What is the Isomorphism between Groups and its Implications?

[Boorglar]

Homework Statement

Prove or disprove the following assertion. Let $G$, $H$, and $K$ be groups. If $G × K \cong H × K$, then $G \cong H$.

Homework Equations

$G × H = \left\{ (g,h): g \in G, h \in H \right\}$

The Attempt at a Solution

I don't even know whether the statement is true or false... I tried looking in both directions but to no avail.

For a counterexample, I figured that at least one of the sets would have to be infinite, otherwise G and H would have the same number of elements and it would be harder for them not to be isomorphic.
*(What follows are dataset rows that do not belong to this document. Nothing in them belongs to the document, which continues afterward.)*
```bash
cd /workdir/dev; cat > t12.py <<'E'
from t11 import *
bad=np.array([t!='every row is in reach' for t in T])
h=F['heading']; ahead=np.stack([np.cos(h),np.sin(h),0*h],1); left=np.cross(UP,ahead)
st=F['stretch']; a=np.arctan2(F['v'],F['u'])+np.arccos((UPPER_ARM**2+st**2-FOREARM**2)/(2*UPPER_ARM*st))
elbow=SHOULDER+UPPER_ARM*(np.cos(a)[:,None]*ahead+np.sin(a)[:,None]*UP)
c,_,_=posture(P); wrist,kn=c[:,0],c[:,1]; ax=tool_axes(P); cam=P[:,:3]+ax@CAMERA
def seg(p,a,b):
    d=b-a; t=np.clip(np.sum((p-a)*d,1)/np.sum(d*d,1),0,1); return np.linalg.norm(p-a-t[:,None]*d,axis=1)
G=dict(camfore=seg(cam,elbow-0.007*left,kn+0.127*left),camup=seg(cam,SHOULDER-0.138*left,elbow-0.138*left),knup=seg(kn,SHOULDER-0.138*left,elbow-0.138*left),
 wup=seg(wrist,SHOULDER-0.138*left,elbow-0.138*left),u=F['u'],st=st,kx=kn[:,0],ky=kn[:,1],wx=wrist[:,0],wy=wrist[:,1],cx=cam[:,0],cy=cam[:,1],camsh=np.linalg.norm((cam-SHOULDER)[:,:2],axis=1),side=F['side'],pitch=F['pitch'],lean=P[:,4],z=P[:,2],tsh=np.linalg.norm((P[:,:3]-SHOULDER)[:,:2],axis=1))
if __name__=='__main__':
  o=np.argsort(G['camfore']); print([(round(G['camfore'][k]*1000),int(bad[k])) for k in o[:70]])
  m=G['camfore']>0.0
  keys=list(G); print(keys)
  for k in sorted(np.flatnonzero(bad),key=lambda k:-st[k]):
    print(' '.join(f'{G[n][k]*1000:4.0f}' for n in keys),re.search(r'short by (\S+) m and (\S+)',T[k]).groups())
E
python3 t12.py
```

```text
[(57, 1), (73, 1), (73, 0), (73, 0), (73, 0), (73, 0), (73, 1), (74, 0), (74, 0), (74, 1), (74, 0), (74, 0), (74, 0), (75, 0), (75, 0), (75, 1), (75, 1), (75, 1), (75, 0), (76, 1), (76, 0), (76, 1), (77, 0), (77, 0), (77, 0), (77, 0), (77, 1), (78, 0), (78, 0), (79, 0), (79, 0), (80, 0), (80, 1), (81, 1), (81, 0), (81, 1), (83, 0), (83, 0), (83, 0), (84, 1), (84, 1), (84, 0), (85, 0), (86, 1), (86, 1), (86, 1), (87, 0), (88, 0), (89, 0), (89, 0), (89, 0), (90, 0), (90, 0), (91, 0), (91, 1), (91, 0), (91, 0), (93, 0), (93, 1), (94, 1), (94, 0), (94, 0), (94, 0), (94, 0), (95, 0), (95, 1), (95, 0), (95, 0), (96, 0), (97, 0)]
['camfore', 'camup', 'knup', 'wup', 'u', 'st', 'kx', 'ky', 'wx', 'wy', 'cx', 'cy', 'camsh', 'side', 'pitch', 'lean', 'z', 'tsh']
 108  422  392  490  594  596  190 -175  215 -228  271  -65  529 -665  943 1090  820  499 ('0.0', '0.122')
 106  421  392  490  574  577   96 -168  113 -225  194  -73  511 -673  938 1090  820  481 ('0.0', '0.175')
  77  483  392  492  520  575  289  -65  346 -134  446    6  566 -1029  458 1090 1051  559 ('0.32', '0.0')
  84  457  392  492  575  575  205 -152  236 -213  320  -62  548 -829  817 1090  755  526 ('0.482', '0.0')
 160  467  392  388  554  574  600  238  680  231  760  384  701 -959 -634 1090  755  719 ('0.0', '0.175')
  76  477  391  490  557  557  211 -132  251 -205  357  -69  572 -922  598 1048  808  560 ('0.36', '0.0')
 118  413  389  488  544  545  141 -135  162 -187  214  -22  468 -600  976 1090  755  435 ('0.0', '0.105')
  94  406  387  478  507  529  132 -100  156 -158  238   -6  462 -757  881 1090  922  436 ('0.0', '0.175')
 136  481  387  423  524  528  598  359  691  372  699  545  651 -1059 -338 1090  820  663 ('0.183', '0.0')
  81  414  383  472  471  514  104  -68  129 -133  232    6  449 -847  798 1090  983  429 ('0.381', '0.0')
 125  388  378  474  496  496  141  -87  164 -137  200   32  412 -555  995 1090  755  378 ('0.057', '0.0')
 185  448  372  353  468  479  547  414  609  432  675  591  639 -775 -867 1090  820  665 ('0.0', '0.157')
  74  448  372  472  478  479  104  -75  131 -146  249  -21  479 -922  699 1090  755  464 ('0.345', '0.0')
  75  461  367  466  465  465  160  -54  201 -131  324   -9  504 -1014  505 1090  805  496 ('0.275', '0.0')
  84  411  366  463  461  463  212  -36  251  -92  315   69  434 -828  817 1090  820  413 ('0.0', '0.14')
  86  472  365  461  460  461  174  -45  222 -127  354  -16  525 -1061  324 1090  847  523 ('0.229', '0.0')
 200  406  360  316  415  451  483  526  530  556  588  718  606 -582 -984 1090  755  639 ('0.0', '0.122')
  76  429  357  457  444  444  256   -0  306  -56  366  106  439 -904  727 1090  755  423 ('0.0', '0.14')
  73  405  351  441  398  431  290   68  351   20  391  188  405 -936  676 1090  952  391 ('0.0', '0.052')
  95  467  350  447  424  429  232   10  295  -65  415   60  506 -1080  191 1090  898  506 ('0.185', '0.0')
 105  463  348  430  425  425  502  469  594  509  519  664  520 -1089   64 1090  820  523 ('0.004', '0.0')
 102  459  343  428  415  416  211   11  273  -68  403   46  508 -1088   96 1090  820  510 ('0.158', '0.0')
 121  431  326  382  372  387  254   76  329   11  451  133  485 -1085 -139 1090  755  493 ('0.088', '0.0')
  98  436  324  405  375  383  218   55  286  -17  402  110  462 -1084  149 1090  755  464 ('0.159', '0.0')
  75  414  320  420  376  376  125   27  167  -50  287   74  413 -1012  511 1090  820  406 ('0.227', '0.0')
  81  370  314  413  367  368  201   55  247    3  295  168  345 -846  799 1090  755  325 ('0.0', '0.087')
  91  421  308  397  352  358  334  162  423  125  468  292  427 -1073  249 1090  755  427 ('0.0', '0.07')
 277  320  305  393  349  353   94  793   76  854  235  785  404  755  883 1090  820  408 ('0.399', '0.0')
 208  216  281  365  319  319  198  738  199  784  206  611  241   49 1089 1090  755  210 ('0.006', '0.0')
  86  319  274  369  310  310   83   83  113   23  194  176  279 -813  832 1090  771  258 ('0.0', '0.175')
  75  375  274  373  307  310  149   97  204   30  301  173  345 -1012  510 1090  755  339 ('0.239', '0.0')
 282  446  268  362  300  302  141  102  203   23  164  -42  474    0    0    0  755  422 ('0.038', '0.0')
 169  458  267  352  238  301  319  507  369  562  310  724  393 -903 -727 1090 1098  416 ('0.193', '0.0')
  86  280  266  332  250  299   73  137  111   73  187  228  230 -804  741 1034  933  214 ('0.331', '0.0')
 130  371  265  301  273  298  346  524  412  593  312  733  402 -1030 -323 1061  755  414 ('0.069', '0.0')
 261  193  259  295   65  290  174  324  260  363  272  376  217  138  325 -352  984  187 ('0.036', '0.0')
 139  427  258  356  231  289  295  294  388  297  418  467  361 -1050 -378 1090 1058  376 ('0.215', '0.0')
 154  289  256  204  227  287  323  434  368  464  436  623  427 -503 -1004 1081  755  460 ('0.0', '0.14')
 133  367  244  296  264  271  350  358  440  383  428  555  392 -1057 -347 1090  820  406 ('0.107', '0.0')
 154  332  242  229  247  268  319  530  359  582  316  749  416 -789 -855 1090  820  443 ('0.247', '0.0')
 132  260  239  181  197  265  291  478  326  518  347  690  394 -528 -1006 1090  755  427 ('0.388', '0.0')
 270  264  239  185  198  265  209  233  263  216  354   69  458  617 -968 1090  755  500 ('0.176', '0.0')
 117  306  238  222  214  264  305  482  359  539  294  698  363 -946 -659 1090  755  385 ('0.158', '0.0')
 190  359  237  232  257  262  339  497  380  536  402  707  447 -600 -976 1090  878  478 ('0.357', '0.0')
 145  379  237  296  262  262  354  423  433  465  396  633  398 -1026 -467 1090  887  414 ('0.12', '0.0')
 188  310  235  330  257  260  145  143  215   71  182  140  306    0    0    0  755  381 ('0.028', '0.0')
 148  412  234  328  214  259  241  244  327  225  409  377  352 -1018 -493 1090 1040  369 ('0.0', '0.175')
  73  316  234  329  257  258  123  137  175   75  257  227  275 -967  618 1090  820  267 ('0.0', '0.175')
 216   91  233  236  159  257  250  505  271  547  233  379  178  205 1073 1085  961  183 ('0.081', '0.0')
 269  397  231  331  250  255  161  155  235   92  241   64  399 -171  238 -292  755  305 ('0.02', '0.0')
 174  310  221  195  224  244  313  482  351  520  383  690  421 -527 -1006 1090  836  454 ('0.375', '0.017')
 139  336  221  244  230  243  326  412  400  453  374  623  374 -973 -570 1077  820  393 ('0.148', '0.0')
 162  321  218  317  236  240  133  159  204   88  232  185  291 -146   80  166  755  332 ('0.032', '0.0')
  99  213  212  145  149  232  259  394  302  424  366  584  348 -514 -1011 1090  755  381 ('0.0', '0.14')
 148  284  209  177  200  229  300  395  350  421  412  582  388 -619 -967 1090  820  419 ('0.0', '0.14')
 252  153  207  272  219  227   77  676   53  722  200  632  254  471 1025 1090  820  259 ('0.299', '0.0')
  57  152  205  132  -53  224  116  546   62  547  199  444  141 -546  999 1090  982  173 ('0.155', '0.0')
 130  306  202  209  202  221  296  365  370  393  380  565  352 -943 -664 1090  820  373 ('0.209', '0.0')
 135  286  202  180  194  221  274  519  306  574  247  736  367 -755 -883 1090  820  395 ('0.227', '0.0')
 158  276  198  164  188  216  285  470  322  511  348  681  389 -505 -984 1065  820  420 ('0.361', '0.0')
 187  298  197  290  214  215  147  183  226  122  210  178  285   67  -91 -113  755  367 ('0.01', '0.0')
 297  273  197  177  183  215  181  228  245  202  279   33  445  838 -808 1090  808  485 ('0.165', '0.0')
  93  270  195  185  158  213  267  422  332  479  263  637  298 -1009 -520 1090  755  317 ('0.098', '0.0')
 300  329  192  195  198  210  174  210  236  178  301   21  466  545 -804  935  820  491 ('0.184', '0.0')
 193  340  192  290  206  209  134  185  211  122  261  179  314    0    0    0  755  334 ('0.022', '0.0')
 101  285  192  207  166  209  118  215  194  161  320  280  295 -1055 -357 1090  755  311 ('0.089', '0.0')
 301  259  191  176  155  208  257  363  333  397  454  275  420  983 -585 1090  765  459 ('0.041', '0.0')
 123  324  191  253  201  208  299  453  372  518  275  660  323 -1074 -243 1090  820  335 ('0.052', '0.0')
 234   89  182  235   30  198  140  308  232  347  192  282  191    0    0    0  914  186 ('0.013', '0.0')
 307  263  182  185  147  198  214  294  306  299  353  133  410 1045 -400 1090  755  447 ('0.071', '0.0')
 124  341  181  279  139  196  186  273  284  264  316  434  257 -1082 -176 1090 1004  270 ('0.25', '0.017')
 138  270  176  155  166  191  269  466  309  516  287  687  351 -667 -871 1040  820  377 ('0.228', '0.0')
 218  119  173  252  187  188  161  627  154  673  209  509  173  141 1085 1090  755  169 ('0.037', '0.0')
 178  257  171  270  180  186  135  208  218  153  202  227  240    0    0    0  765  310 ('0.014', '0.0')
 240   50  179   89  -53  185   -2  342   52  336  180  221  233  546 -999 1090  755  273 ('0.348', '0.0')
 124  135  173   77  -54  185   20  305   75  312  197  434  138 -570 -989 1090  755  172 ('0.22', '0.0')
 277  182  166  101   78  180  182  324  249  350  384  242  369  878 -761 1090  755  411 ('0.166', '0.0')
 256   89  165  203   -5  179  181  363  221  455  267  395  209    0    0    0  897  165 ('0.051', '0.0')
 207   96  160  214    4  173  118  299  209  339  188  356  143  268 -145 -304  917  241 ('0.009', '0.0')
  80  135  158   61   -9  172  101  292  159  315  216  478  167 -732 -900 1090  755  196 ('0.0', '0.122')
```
I considered the sets:

$\left\{0\right\} × Z$ and $Z_{2} × Z$ with the isomorphism being:
$\phi( 0, 2n ) = ( 0, n )$ and $\phi( 0, 2n + 1 ) = ( 1, n )$. Then it is well-defined, one-to-one and onto. But it does not preserve the operation because $\phi( 0, 1 ) + \phi( 0, 1 ) = ( 1, 0 ) + ( 1, 0 ) = ( 0, 0 )$ while $\phi( (0,1) + (0,1) ) = \phi(0,2) = (0,1)$.

I still think someone could tweak the definition a bit to make it an isomorphism, but of course I am not sure.

As for proving the theorem is true, I don't even know how to start. I considered the following mapping $\phi : G → H$ defined as $\phi( g ) = h$ where $(g,e_{K}) → (h, k')$ under the isomorphism between $G × K$ and $H × K$.

Then I proved $\phi$ is well-defined and preserves the operation. But I cannot prove that it is one-to-one, nor onto. The problem is that I have no reason to believe that if $g_{1} ≠ g_{2}$ then $(g_{1},e_{K}) → (h_{1}, k_{1})$ and $(g_{2}, e_{K} ) → (h_{2}, k_{2})$ where $h_{1}≠h_{2}$.

On the other hand, no other natural candidate for an isomorphism comes to mind, so I am completely stuck here. If someone could, not give me the whole answer, but just point to the right direction? Because I may be looking somewhere completely unrelated :(

 

[micromass]

The group $\mathbb{Z}_2\times \mathbb{Z}$ has an element of order $2$, the group $\{0\}\times \mathbb{Z}$ doesn't. So the groups are not isomorphic.

You're however correct that the statement is false. Take the following group as $K$

$$\mathbb{Z}^{\mathbb{N}} = \{(x_n)_n~\vert~x_n\in \mathbb{Z}\}$$

with the usual operations. Can you find the right $G$ and $H$?

 

[Boorglar]

Is that the set of all infinite sequences of integers?

 

[micromass]

Yes.

 

[Boorglar]

Ok yes! I finally got it:

Let G be {0} and let H be Z. Then define $\phi$ to be:

$\phi( (0, (a_{1}, a_{2}, ... ) ) ) = ( a_{1}, (a_{2}, a_{3}, ... ) )$ obtained by left-shifting the sequence. It is obviously well-defined. It is one-to-one because if two left-shifted sequences are equal, then adding a zero in front keeps them equal. And any sequence can have a zero added to it so the mapping is onto. The operation is preserved because:

$\phi( (0, (a_{1}+b_{1}, a_{2}+b_{2}, ... ) ) ) = ( a_{1}+b_{1}, (a_{2}+b_{2}, a_{3}+b_{3}, ... ) )$ $= ( a_{1}, (a_{2}, a_{3}, ... ) ) + ( b_{1}, (b_{2}, b_{3}, ... ) ) = \phi( ( 0, ( a_{1}, a_{2}, ... ) ) ) + \phi( 0, ( b_{1}, b_{2}, ... ) ) )$

Thanks for the help. I don't think I would have thought of that anytime soon :P

 

[Boorglar]

By the way, are you really 19? Because that's my age too but you seem so much more knowledgeable!